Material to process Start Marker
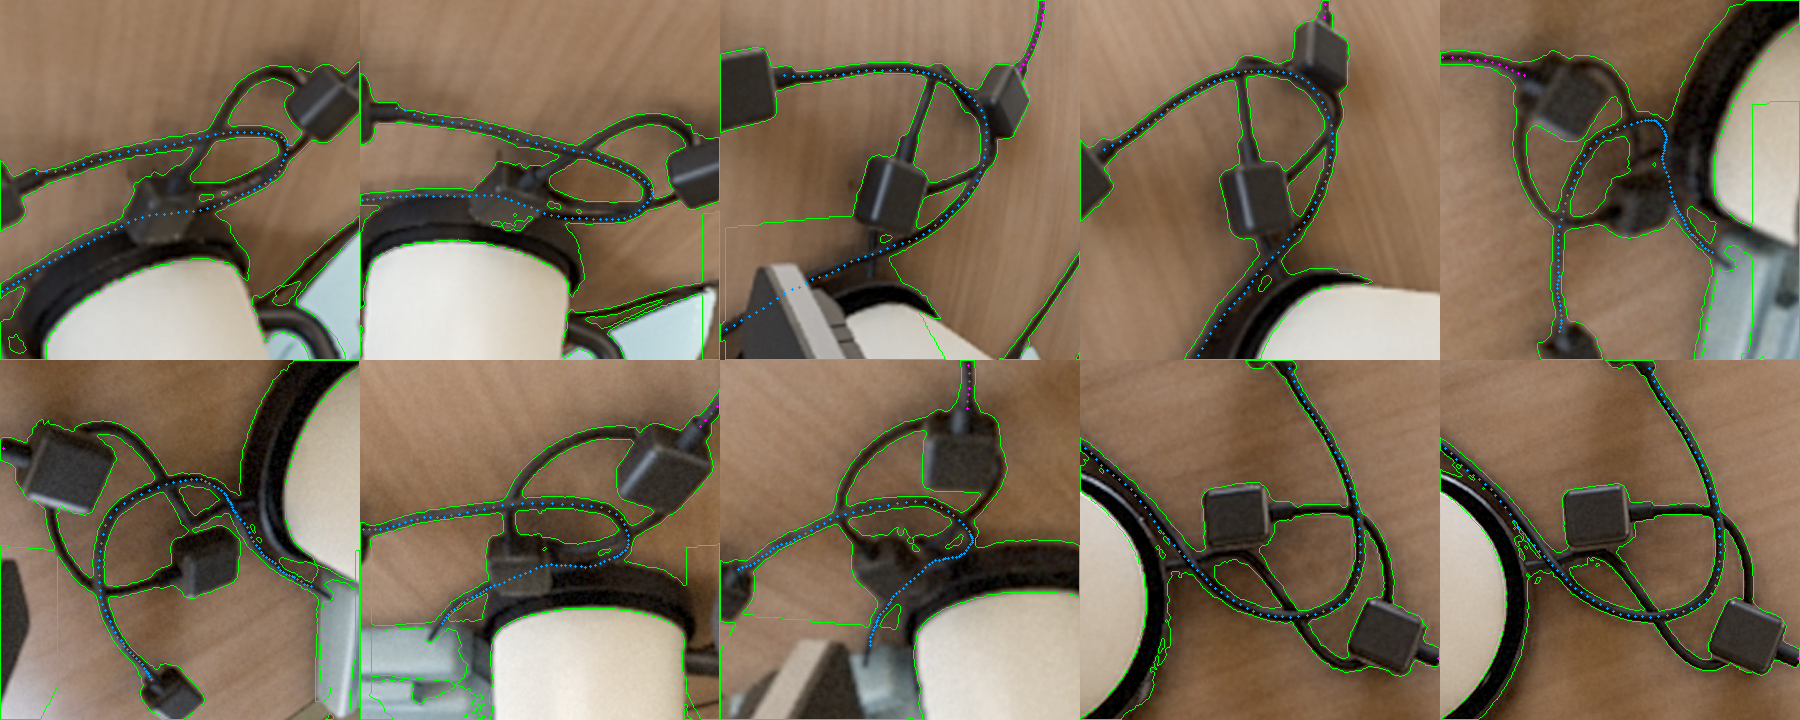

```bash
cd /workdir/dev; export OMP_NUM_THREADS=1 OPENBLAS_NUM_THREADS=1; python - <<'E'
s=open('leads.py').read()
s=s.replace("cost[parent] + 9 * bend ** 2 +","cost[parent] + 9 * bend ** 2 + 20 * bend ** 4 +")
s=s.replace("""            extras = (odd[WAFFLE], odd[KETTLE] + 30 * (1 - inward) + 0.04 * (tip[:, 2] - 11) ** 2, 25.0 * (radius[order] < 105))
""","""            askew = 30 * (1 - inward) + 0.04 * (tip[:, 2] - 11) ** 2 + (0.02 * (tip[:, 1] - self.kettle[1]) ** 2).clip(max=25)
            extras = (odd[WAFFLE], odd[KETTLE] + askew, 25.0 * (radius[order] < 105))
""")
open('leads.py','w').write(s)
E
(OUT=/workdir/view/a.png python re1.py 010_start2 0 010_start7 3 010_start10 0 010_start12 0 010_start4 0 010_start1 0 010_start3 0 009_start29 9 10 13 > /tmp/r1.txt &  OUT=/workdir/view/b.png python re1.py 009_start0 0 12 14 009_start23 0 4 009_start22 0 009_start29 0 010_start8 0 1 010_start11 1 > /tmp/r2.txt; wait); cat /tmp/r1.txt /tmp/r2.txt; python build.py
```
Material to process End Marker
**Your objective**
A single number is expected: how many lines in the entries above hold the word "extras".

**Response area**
2